Holiday travel expected to rebound, despite omicron variant


By  Katie Akin, Iowa Capital Dispatch

An 184% increase in year-end air travel is expected compared to 2020, according to AAA. (Photo by Joe Raedle/Getty Images)

End-of-year holiday travel is expected to rebound to nearly pre-pandemic levels, even as the omicron variant of COVID-19 begins to spread more rapidly in the U.S.


AAA predicts that more than 109 million Americans will travel more than 50 miles this year for the holiday. That would be a 34% increase in travelers from last year. Airlines will see the largest increase from 2020: AAA predicts a 184% increase in people flying for the holidays.

“Americans who canceled their vacations in 2020 want to gather with family and friends for the holidays this year, although they will still be mindful of the pandemic and the new omicron variant,” said Paula Twidale, an executive with AAA Travel.

But, Twidale said, “conditions are much different” this year due to widely available vaccinations.

Drivers can expect higher gas prices


A majority of Americans traveling this season will travel by car. AAA predicts 100.1 million people will drive more than 50 miles this season, making up a majority of holiday travelers.

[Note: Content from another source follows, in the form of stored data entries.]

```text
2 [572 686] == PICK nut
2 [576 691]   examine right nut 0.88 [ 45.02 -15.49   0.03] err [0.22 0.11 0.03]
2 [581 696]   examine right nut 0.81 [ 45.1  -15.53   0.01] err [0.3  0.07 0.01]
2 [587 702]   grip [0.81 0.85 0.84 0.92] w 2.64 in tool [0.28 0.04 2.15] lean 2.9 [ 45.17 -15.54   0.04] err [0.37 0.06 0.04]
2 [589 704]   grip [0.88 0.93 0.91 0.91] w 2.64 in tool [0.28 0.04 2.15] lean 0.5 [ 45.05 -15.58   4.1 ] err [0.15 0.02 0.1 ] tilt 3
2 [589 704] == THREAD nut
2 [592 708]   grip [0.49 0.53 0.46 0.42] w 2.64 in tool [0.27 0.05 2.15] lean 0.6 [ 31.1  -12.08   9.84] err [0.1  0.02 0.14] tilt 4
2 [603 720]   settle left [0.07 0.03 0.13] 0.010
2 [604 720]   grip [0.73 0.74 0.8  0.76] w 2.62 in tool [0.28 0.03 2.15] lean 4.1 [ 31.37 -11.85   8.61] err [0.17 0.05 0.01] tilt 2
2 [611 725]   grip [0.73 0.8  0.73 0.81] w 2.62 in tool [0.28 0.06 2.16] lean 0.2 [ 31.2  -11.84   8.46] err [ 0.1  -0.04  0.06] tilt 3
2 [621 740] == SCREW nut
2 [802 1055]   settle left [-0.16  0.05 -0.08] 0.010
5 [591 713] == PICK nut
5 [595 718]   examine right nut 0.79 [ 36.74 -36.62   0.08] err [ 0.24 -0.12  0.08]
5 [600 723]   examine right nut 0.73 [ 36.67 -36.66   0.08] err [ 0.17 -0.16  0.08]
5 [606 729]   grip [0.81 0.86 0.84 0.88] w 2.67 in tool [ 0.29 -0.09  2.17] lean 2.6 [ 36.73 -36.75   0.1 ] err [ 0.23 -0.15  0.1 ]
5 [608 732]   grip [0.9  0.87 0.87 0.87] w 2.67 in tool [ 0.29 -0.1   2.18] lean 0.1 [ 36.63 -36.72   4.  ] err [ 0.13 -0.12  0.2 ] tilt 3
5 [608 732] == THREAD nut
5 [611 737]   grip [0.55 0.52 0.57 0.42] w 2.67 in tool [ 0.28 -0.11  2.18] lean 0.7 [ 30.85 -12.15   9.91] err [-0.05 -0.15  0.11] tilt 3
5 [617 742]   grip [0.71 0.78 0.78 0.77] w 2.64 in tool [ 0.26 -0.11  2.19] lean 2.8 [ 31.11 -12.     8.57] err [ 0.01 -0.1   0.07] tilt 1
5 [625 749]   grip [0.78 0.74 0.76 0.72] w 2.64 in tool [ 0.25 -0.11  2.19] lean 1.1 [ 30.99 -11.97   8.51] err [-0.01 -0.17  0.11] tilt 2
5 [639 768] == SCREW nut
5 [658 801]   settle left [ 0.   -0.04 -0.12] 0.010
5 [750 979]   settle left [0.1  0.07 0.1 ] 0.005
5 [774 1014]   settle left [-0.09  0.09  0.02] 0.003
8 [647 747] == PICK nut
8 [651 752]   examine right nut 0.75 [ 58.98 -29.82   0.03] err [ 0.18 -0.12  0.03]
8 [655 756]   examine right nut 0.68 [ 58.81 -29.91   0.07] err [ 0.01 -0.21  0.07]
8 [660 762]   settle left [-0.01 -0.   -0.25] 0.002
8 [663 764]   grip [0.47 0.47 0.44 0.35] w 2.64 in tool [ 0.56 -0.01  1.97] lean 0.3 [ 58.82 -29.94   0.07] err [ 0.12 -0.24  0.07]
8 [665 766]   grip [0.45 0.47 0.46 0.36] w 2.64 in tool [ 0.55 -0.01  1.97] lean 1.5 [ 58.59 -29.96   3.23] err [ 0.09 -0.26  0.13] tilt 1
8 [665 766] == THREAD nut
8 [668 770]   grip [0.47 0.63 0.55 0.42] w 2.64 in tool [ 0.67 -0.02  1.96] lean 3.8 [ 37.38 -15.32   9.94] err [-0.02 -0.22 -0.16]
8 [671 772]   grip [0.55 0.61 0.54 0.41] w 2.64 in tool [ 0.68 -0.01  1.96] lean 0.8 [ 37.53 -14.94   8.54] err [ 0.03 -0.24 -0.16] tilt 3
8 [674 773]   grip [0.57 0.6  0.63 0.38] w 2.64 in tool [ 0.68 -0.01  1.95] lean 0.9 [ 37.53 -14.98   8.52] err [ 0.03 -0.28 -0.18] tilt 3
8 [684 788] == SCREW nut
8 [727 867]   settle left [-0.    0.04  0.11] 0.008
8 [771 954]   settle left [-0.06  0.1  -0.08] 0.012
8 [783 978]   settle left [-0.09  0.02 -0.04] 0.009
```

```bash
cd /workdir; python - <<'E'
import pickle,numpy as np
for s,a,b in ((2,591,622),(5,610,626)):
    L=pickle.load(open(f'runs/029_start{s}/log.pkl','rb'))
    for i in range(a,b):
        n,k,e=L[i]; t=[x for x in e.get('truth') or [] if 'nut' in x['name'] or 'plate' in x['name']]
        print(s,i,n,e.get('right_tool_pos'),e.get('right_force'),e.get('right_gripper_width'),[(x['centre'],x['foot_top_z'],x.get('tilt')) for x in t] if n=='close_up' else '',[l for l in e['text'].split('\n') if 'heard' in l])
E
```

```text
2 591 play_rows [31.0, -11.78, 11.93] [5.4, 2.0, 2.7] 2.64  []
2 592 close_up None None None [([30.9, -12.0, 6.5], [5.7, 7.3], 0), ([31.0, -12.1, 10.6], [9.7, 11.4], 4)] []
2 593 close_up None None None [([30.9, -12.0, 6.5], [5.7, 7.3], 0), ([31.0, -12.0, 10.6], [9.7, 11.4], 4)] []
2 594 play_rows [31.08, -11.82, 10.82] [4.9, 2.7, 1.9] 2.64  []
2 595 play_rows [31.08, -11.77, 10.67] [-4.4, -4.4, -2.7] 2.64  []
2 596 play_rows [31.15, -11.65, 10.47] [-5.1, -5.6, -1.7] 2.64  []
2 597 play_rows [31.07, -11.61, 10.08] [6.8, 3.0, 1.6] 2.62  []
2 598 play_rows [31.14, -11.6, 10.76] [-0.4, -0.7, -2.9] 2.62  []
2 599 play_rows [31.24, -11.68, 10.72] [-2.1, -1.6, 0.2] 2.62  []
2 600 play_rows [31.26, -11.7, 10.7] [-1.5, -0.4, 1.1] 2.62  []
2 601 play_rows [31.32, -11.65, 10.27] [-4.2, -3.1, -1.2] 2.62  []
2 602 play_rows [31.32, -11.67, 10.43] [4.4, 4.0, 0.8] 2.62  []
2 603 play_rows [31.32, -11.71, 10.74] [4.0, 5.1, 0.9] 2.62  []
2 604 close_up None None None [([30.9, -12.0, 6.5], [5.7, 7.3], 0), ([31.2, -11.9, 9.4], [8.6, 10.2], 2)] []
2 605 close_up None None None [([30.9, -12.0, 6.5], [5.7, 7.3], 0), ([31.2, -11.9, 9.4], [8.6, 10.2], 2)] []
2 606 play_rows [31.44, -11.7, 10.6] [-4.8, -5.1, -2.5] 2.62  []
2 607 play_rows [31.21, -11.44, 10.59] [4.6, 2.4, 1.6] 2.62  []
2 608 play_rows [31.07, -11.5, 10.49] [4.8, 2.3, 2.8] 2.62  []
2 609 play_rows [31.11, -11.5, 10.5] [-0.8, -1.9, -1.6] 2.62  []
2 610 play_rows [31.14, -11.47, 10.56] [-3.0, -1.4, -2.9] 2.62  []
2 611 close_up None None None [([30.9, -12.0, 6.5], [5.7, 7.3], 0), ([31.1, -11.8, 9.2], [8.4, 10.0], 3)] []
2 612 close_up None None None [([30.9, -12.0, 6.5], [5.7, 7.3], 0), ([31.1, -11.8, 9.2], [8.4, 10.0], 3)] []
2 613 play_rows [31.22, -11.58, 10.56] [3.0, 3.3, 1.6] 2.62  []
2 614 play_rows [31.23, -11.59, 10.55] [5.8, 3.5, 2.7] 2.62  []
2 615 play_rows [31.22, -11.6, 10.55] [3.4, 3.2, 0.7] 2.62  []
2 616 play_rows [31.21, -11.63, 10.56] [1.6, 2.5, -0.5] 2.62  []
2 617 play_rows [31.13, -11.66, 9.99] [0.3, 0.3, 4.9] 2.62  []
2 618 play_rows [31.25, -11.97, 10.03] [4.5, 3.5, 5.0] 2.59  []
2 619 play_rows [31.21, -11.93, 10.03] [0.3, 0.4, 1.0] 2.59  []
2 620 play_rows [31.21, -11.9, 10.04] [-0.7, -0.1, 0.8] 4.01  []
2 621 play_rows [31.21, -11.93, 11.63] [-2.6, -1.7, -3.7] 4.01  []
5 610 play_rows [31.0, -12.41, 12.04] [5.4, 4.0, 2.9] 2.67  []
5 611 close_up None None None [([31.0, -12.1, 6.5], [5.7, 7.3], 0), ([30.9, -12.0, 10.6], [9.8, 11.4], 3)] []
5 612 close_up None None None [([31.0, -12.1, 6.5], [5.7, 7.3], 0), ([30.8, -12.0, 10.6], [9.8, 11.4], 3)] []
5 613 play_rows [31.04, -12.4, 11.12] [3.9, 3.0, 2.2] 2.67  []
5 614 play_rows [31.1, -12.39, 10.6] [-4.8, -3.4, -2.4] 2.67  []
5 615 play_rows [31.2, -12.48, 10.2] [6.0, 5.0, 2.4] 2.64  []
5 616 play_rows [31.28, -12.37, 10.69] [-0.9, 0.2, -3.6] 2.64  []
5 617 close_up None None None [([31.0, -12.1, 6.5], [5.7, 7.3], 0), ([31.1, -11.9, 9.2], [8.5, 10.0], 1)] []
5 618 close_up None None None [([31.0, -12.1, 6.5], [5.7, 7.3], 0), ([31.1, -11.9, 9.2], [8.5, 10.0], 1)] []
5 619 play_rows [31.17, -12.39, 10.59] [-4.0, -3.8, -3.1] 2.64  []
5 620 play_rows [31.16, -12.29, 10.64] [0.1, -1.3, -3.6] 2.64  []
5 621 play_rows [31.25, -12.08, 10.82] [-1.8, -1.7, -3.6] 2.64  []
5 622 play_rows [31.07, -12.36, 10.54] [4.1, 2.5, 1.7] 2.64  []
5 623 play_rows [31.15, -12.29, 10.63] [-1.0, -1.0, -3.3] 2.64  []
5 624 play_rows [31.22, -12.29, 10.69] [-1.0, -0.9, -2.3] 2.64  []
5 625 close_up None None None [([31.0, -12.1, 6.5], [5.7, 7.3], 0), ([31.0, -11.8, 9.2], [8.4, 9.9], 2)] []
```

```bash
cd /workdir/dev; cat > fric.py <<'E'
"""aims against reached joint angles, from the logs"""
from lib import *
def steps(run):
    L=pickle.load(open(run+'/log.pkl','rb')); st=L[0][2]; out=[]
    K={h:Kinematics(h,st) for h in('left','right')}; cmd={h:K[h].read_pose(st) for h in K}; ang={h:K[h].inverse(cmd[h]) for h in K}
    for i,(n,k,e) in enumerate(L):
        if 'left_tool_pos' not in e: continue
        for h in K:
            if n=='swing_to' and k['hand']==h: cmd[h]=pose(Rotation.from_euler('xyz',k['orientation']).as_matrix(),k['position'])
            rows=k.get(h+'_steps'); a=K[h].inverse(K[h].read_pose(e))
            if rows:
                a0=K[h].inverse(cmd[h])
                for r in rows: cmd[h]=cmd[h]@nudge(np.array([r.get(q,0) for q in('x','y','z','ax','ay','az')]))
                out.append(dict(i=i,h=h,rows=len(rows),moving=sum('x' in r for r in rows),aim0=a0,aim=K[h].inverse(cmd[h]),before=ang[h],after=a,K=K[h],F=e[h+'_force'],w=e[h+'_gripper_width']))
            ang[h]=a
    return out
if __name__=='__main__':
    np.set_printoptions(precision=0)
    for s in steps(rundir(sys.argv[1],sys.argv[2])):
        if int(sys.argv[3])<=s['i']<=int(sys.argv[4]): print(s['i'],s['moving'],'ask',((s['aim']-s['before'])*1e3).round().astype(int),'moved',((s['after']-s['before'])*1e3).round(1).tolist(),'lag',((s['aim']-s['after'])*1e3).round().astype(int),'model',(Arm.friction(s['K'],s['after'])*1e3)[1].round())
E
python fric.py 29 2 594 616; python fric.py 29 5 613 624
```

Drivers should expect to pay more at the pump on the way to festivities this year. According to GasBuddy data, the average gas price in Iowa is about $3 per gallon – 87 cents higher than it was a year ago.


Out-of-state travelers can expect even higher prices, as the national average is $3.27 per gallon.

COVID-19 precautions remain in place for flights

Another 6.4 million travelers will take a plane, and 2.9 million will take a bus, train or other form of shared transportation.

Airlines and other forms of public transportation still require travelers to wear face coverings over their noses and mouths. The Centers for Disease Control recommend Americans delay travel until receiving a full vaccination against COVID. People who are not fully vaccinated should get COVID tests before and after the trip.

At a U.S. Senate hearing last week, CEOs of major airlines agreed mask requirements would remain in place as long as medical experts recommended them. The CDC recommends that everyone, including fully vaccinated individuals, wear face coverings indoors in public places with high levels of community transmission.